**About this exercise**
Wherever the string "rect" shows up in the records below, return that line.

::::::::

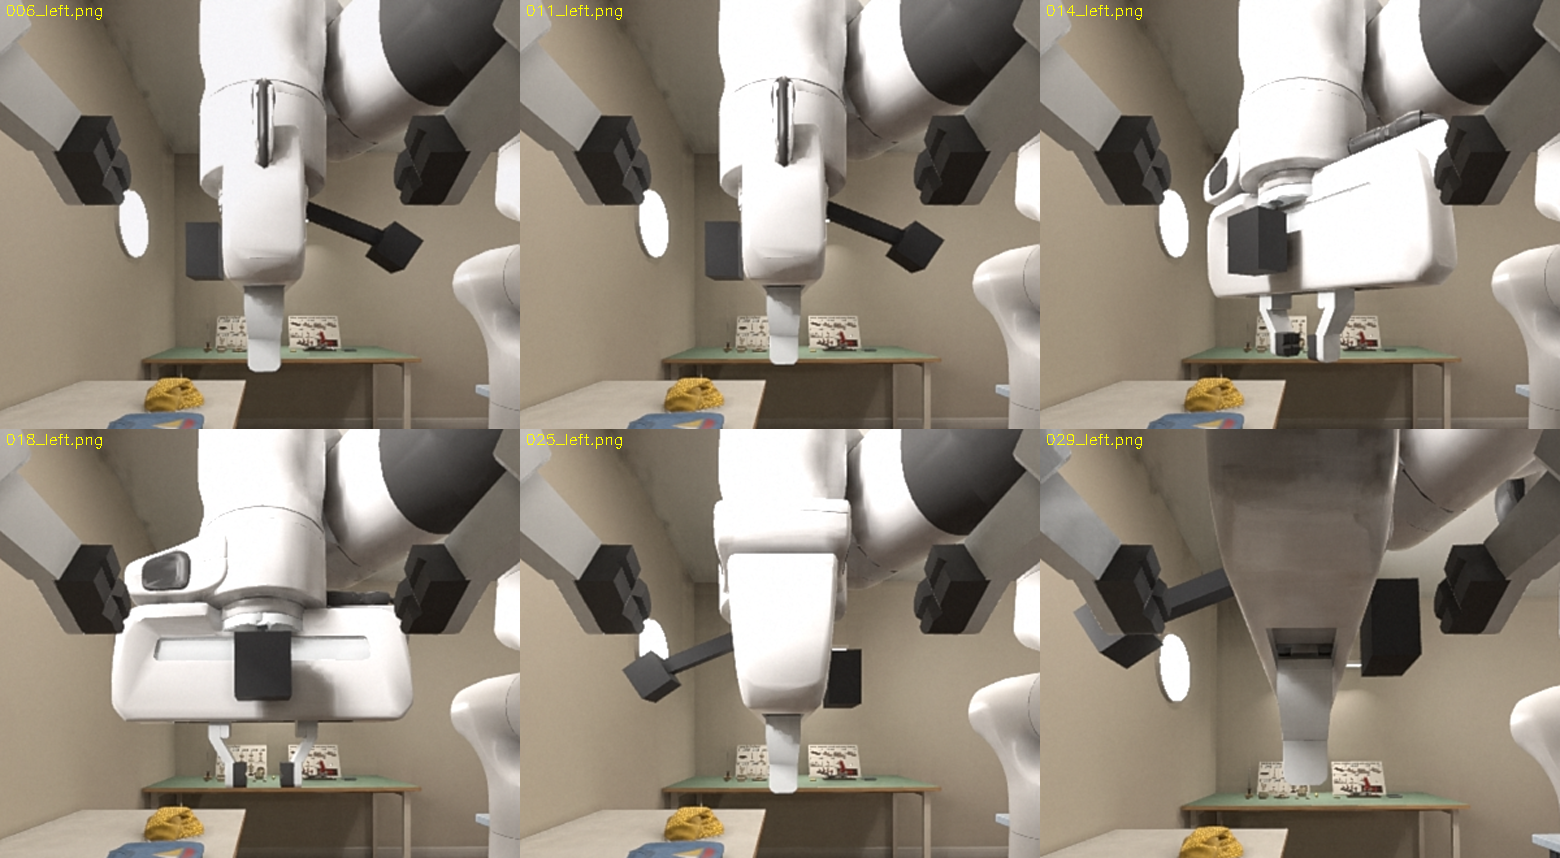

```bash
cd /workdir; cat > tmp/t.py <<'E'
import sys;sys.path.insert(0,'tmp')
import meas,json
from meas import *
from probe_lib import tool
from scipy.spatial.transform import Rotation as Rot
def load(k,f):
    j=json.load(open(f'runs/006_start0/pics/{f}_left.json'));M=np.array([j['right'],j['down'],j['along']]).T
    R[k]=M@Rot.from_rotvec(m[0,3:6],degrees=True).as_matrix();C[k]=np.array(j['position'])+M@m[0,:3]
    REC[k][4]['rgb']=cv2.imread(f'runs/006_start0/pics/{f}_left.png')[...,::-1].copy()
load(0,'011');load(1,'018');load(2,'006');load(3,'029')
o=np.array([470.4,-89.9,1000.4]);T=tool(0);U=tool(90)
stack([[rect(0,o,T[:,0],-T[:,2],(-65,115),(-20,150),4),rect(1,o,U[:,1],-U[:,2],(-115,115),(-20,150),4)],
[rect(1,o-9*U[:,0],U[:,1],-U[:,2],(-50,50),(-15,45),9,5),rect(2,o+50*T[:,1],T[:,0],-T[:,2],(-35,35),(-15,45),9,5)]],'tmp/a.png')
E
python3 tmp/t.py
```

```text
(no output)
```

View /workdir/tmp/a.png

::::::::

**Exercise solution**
stack([[rect(0,o,T[:,0],-T[:,2],(-65,115),(-20,150),4),rect(1,o,U[:,1],-U[:,2],(-115,115),(-20,150),4)],
[rect(1,o-9*U[:,0],U[:,1],-U[:,2],(-50,50),(-15,45),9,5),rect(2,o+50*T[:,1],T[:,0],-T[:,2],(-35,35),(-15,45),9,5)]],'tmp/a.png')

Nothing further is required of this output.